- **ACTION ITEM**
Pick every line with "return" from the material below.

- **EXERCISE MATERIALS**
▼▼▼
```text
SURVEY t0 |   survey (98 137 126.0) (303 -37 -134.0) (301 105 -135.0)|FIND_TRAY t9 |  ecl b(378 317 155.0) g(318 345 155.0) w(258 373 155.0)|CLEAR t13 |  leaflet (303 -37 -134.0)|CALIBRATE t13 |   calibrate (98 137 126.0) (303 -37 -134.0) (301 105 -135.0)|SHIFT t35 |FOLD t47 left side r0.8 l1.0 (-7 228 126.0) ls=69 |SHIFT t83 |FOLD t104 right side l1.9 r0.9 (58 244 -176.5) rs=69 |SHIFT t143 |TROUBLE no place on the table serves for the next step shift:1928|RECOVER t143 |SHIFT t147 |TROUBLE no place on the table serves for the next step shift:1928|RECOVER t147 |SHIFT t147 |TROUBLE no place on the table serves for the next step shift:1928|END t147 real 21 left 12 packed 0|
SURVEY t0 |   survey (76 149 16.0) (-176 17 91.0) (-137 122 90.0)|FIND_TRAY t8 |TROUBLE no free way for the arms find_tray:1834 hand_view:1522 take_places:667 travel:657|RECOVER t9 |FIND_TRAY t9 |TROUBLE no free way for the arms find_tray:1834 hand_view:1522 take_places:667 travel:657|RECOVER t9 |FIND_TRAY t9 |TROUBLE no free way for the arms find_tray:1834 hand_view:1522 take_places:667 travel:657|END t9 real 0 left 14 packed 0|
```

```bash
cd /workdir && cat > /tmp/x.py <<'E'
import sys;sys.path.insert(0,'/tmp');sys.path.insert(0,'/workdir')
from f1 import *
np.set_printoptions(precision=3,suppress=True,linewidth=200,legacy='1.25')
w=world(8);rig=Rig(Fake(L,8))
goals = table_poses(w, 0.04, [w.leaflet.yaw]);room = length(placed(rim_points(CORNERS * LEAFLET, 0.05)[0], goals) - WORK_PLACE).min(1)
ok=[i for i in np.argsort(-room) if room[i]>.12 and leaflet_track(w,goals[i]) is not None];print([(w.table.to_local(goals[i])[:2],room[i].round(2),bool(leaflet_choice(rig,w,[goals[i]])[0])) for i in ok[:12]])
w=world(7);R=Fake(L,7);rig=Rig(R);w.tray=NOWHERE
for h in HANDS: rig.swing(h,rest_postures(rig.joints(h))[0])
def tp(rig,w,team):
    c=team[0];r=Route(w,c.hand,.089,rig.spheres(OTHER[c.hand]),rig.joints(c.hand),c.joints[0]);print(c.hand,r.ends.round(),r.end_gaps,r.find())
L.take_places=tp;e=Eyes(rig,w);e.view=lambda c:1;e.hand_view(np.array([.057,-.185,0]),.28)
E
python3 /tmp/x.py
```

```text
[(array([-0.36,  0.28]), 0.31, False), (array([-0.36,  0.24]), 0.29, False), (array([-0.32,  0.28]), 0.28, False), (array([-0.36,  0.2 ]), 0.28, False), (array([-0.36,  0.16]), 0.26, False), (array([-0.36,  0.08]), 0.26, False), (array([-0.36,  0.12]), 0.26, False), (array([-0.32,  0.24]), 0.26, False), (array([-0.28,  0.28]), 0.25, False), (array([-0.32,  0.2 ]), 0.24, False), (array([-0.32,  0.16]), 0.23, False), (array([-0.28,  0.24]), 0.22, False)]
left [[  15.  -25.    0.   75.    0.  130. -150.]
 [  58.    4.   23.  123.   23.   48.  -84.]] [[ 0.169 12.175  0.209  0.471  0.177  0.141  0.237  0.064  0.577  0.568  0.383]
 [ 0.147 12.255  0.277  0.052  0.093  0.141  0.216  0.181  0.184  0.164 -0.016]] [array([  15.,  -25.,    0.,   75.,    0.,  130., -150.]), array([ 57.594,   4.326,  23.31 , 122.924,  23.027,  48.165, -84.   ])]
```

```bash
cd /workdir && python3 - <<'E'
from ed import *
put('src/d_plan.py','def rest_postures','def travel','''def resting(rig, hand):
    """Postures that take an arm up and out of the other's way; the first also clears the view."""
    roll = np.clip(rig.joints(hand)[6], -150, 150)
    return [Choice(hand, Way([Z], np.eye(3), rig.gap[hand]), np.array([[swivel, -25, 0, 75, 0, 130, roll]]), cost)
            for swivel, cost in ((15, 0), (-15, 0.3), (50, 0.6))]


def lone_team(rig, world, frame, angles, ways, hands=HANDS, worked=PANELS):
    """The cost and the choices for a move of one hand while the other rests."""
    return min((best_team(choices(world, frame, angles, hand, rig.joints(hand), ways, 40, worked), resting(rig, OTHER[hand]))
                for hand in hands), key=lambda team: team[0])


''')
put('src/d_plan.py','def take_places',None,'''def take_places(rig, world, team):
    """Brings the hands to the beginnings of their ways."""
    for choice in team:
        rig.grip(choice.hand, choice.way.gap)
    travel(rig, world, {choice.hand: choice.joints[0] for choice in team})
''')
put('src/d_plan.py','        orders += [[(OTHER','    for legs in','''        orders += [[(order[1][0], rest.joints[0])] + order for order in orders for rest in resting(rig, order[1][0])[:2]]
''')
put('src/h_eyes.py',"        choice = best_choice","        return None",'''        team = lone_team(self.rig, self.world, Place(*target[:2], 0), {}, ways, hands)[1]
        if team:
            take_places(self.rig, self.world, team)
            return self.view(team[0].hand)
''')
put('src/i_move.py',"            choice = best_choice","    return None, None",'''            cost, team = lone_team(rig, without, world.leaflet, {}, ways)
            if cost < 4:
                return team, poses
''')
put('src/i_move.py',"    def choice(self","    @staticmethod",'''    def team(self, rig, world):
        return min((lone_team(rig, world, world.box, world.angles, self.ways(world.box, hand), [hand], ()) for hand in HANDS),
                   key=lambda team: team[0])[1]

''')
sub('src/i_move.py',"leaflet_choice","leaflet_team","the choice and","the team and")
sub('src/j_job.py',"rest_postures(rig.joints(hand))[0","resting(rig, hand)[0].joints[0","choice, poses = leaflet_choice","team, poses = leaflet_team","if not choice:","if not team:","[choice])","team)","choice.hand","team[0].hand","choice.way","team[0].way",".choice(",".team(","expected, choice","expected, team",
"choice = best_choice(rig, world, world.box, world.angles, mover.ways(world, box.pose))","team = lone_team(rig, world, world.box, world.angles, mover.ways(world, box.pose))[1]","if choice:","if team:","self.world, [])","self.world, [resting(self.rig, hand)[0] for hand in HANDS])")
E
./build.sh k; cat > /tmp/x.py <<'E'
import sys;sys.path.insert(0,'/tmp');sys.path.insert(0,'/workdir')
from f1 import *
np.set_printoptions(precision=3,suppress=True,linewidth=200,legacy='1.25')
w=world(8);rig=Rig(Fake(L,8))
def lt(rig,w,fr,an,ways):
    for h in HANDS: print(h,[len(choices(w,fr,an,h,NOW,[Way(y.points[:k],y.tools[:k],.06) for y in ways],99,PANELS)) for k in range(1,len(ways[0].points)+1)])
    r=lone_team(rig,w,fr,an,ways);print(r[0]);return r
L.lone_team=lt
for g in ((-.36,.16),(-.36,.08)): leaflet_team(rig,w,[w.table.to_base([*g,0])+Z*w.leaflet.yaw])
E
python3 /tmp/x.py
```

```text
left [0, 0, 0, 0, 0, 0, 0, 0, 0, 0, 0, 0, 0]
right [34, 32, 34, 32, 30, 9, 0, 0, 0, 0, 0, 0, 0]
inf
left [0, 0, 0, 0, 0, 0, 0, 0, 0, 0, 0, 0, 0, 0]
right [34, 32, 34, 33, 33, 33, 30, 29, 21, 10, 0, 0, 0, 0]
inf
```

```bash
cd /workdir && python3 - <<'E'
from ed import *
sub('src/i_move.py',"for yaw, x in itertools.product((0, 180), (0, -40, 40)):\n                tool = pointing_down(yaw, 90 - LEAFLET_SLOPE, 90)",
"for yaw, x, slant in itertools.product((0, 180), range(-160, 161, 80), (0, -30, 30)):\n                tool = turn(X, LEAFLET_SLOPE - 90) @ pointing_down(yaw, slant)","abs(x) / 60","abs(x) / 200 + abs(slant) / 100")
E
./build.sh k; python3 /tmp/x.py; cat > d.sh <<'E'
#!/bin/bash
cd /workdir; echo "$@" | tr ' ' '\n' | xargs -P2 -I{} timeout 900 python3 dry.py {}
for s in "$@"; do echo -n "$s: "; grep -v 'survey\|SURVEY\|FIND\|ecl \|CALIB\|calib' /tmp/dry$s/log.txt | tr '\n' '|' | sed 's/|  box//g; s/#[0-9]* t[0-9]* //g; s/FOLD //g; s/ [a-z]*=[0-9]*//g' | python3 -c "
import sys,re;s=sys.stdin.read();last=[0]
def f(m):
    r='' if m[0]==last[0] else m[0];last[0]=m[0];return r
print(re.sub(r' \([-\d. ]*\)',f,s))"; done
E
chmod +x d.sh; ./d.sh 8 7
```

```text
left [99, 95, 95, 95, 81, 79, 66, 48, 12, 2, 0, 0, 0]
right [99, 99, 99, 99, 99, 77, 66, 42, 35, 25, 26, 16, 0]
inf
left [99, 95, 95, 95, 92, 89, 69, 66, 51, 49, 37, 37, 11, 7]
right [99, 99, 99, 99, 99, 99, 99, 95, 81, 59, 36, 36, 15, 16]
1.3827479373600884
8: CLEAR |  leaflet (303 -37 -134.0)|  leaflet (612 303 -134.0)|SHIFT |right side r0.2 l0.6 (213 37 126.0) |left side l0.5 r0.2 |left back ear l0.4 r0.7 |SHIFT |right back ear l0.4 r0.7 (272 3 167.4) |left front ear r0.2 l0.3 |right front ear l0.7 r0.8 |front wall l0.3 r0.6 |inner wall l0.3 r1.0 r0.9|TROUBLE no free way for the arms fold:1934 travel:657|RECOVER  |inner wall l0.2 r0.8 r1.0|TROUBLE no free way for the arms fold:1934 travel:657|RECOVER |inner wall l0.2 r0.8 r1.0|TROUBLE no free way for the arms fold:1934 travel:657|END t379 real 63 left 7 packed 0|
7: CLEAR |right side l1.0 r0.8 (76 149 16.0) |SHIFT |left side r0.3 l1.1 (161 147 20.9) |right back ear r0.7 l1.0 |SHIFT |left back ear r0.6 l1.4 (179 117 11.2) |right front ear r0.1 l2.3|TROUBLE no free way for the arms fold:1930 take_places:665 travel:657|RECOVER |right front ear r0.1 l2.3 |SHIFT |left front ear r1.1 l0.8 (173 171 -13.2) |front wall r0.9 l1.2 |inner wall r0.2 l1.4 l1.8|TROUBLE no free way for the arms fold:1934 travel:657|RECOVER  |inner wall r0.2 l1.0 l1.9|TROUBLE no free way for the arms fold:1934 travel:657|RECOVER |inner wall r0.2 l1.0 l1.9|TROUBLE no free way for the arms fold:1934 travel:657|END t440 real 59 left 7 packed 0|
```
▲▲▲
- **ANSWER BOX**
    return [Choice(hand, Way([Z], np.eye(3), rig.gap[hand]), np.array([[swivel, -25, 0, 75, 0, 130, roll]]), cost)
    return min((best_team(choices(world, frame, angles, hand, rig.joints(hand), ways, 40, worked), resting(rig, OTHER[hand]))
put('src/h_eyes.py',"        choice = best_choice","        return None",'''        team = lone_team(self.rig, self.world, Place(*target[:2], 0), {}, ways, hands)[1]
            return self.view(team[0].hand)
put('src/i_move.py',"            choice = best_choice","    return None, None",'''            cost, team = lone_team(rig, without, world.leaflet, {}, ways)
                return team, poses
        return min((lone_team(rig, world, world.box, world.angles, self.ways(world.box, hand), [hand], ()) for hand in HANDS),
    r=lone_team(rig,w,fr,an,ways);print(r[0]);return r
    r='' if m[0]==last[0] else m[0];last[0]=m[0];return r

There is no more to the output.